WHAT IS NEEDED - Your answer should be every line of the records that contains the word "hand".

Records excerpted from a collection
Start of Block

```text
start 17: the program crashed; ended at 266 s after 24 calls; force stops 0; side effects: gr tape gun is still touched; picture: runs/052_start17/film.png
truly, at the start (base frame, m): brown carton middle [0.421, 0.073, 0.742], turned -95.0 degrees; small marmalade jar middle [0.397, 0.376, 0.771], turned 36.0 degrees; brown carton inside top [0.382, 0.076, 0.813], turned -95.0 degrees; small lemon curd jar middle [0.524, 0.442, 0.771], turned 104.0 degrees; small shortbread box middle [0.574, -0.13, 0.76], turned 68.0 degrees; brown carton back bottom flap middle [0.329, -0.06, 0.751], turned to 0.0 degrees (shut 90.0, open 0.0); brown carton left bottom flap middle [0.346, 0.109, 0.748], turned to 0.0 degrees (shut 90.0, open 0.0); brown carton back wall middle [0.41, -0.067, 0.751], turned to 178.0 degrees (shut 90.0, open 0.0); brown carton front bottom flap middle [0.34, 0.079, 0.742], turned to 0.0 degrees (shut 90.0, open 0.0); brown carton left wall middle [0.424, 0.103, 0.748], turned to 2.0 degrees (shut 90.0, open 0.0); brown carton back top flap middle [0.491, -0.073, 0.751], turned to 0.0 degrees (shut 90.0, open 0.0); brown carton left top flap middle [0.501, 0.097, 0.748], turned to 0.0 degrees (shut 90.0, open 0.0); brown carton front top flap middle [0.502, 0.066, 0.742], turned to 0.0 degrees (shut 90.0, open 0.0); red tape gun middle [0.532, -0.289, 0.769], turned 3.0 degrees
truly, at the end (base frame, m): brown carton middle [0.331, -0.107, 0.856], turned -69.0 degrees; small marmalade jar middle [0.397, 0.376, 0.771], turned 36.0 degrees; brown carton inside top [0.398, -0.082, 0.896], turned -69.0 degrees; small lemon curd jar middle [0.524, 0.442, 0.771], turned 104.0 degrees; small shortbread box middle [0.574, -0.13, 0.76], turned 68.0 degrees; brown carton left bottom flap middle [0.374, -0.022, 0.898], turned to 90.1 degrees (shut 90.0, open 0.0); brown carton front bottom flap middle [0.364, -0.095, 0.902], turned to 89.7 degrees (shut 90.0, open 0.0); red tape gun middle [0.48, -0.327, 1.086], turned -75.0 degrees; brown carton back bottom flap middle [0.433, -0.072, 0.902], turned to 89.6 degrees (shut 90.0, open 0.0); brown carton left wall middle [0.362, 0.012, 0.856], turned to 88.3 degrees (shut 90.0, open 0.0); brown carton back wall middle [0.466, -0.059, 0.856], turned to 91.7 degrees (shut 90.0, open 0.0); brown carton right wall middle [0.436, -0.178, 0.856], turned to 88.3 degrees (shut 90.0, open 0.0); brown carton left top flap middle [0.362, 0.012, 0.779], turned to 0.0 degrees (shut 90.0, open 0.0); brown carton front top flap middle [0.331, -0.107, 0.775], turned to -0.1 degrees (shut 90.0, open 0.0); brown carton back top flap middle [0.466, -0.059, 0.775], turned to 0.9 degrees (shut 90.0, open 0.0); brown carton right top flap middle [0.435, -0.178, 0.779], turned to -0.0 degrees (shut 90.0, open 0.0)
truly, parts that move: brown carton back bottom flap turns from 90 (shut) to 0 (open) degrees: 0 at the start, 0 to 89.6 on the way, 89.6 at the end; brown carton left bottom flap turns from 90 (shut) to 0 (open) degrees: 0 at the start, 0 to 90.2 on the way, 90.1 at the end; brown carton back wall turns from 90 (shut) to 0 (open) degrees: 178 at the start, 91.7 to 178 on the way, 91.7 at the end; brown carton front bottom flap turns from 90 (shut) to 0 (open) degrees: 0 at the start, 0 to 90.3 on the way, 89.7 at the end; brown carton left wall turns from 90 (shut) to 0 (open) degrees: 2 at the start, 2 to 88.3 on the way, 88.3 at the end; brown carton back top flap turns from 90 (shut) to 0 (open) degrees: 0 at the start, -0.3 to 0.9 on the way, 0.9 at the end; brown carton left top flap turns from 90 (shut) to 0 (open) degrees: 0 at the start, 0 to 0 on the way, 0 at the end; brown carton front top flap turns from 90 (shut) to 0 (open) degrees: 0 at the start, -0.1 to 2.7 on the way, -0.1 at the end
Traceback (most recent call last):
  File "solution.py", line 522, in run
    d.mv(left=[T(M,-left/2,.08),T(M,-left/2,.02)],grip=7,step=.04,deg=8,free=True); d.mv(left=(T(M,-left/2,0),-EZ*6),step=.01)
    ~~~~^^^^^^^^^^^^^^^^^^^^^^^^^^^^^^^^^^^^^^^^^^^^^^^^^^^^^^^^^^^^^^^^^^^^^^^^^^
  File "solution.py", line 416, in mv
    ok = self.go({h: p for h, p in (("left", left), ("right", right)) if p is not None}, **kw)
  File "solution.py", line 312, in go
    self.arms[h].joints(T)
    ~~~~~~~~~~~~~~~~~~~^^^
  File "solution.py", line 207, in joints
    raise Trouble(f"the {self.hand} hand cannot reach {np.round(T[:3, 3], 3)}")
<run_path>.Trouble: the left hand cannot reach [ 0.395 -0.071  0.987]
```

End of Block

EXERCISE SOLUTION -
    raise Trouble(f"the {self.hand} hand cannot reach {np.round(T[:3, 3], 3)}")
<run_path>.Trouble: the left hand cannot reach [ 0.395 -0.071  0.987]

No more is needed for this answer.